We can see how absurd it is to treat our resources as fixed if we look at any of the many previous false prophecies of doom that have been made based on such an assumption. Where would we be if we had heeded those prophecies? In fact -- as the Americans showed with the Manhattan project and many subsequent projects --technological growth can be turned on largely at will simply by pouring more resources into research.

Note that in such a context what is meant by resources is man-hours. If one wished to fight slogan with slogan, one might reply to the ZPG slogan by saying that 'our basic resource, in fact, is people'. This being so, we want more of them, not less.

Of course, the people we want more of are those who will be educated to their maximum potential. That certainly leaves out most of the underdeveloped world. For them, even ZPG may not be the way forward. They may need population decline [1]. Such a prescription may leave a nasty taste in the mouth, but if it is the surest way to cure the patient, surely that is what matters.

'Populate or perish'?

Australia is one of the few countries that have long had an explicit and 'thought-out' population policy. In Australia, then, the ZPG movement might be expected to meet some opposition instead of merely filling a gap that was not filled before. To use the biological metaphors of which ZPG people seem to be particularly fond, the 'ecological niche' of population policy is not empty in Australia. Before the new species ('People are pollution") can flourish, the old species ('Populate or perish') must be subdued. My aim is to help the old species avoid such extinction.

Briefly, there was for long a bipartisan consensus in Australia that our vast and empty land was a prize, eyed enviously by the teeming hordes of Asia and that the inevitable invasion from that source could be either staved off, or more effectively countered, by filling this land with many more people of our own kind. Australia had, in a word, a maximum population growth policy predicated on strategic considerations. This maximum, in practical terms, was taken to be an overall growth rate of two per cent per annum. Higher growth than this was taken to be too ambitious and potentially disruptive. Since such a rate of growth was considerably higher than the rate of natural increase, the gap was to be made up by officially encouraged immigration from European sources. As described, this was the policy introduced after the second world war by Mr Arthur Calwell, the Labor Party Minister for Immigration. The same policy was followed by his conservative successors. I would like to argue that that policy is as appropriate today as it was then.

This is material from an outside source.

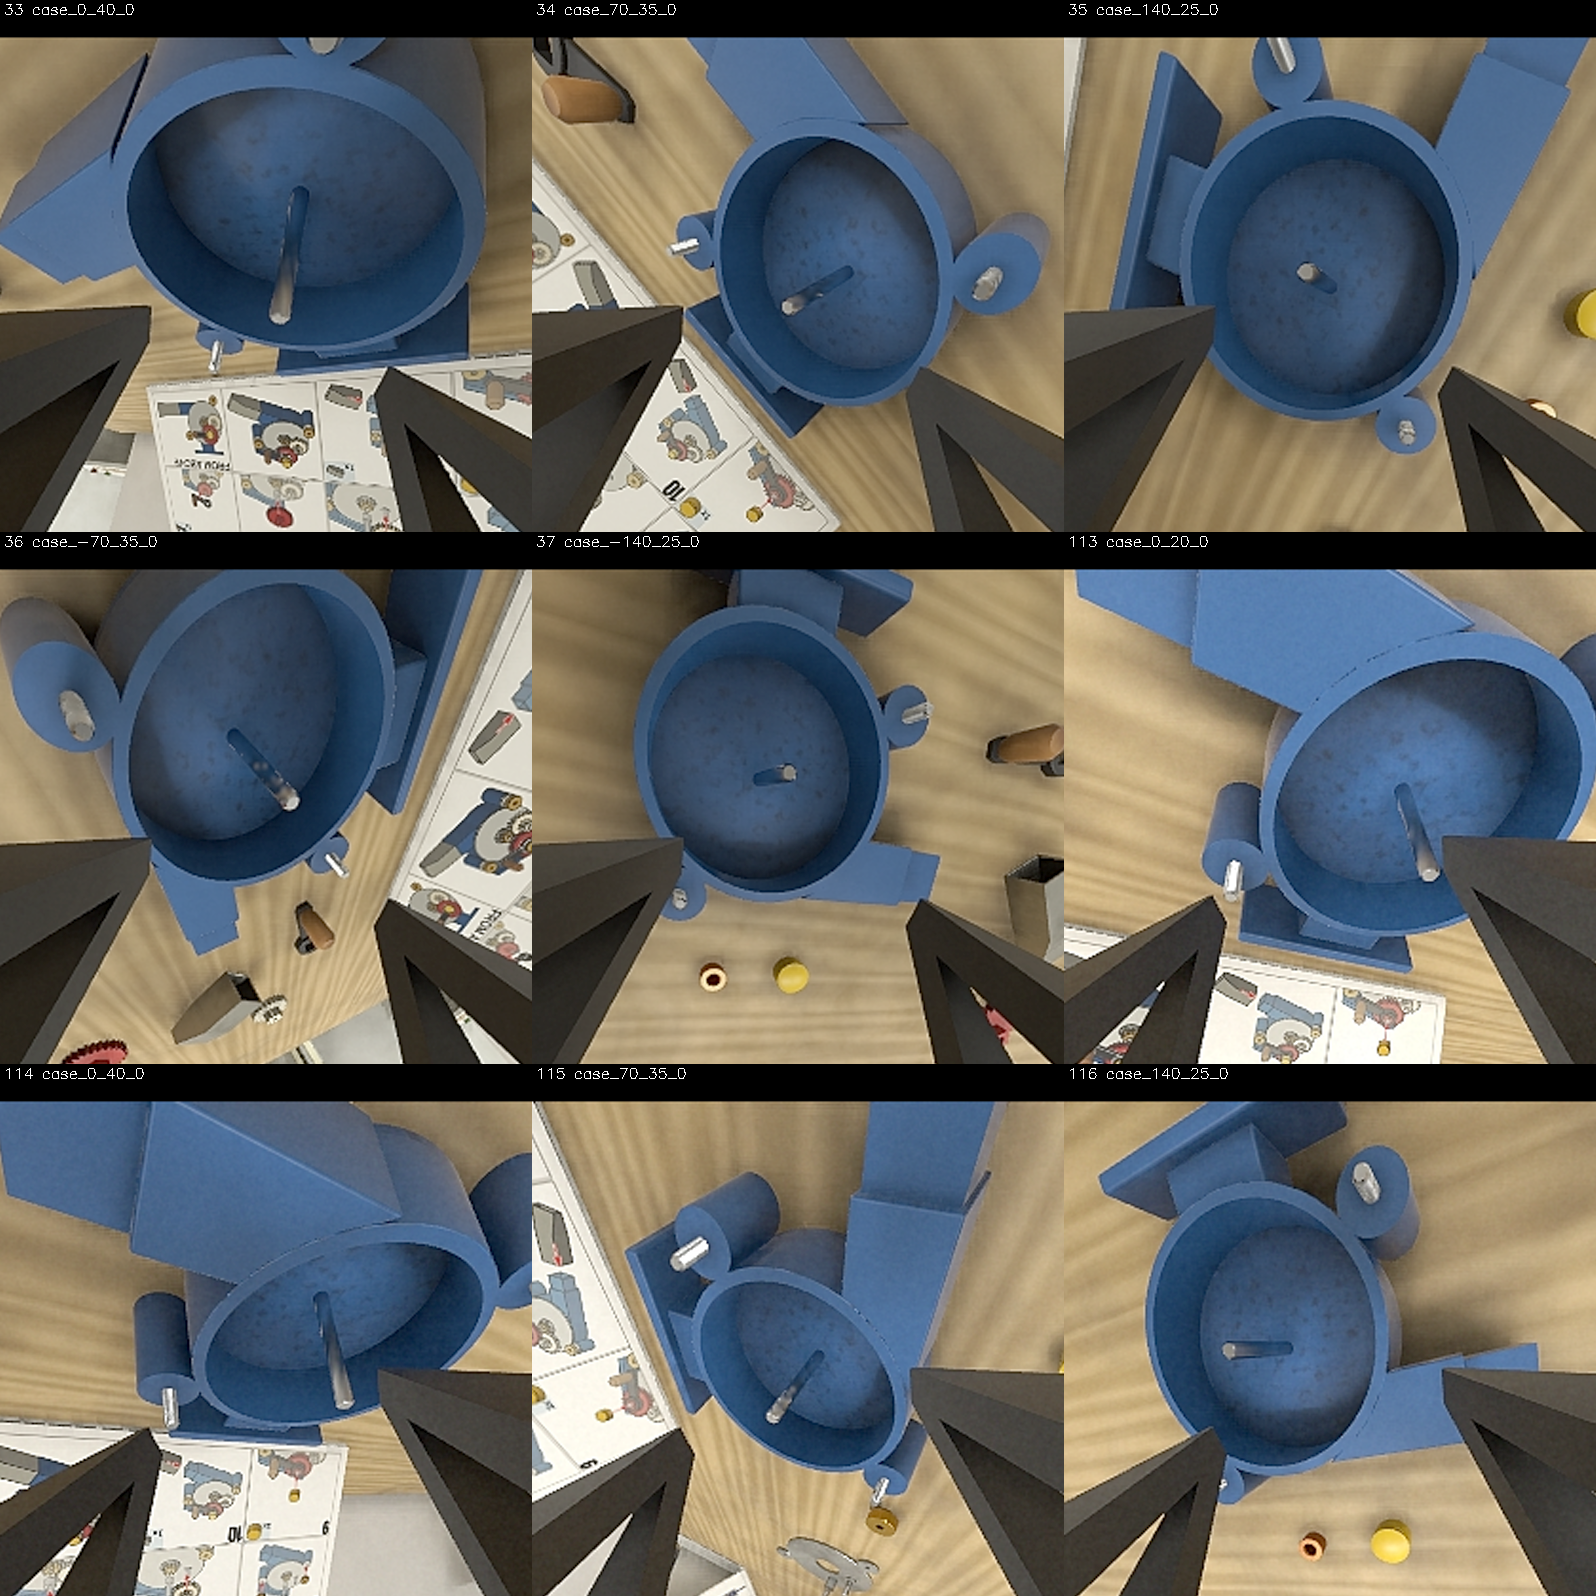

Even before the ZPG movement came along, there had arisen some opposition to this traditional policy on economic and social grounds. Migrants were said to be living in 'ghettoes' (nobody favoured that) and were not adapting to the problems of life in their new country. It was also said that migration imposed a special burden on the economy in requiring it to supply larger amounts of social overhead capital (roads and schools for example) than would have been otherwise necessary.

The first of these two lines of criticism I have little dispute with. Originally, there were two prongs to Australia's population policy: encouragement of domestic population growth and encouragement of immigration. The erosion of the first prong meant that undue emphasis was given to the second. The mechanism for encouraging domestic population growth was the 'child endowment' system. This was a system of payments to mothers designed to minimise the economic burden of having children. Over the last twenty years, however, the payments made under this system have barely been increased, even though there has been substantial inflation and a substantial rise in the standard of living over the same period. This has resulted in a payment that was once a substantial contribution to the child's upkeep becoming now only the most token sum. I would favour the resurrection of child endowment as a meaningful redistributive mechanism. [2]

Much of the problem of migrant 'ghettoes' has arisen because of the declining standards that have been applied to the recruitment of migrants. The increasing standards of living in Europe have meant that Australia became less attractive in relative terms. Given Australia's own declining birthrate, this meant that in recent years more and more migrants had to be found from sources that were increasingly drying up. In the circumstances, any pretence of maintaining standards against which migrants had to measure up became increasingly (if not resoundingly) hollow. And yet these 'standards' are vital. They concern precisely what has given cause for disquiet: the prospect that the migrant will adjust satisfactorily to life in Australia. Language is the most obvious of such standards. A non-English speaking person will have difficulties that will need to be compensated by other attributes such as willingness to learn. A person who is non-English speaking, poorly educated, with few vocational skills and who comes from a peasant society is obviously going to be a problem to both himself and his host country if he is encouraged to migrate -- and yet Australia has in recent years accepted legions of such migrants. No wonder there are 'ghettoes'. The domestic birthrate should have been encouraged instead of accepting so many migrants unsuited to living here happily [3]. Revive the child endowment program. To sloganise: 'The best New Australian (an Australian euphemism for 'migrant' ) is the one who is born here.'

There is, of course, no guarantee that restoration of realistic child endowment will in fact raise the birthrate by the required amount. Many years of strenuous pro-natalist policy in France had little success. Nonetheless, it is known that the birthrate is in the long term responsive to perceived economic circumstances. During the Great Depression, for instance, the birthrate dropped below the replacement level. Reviving child endowment is at least worth trying. One can, for instance, argue that the failure of French pro-natalism was precisely because it happened to be accompanied by economic depression.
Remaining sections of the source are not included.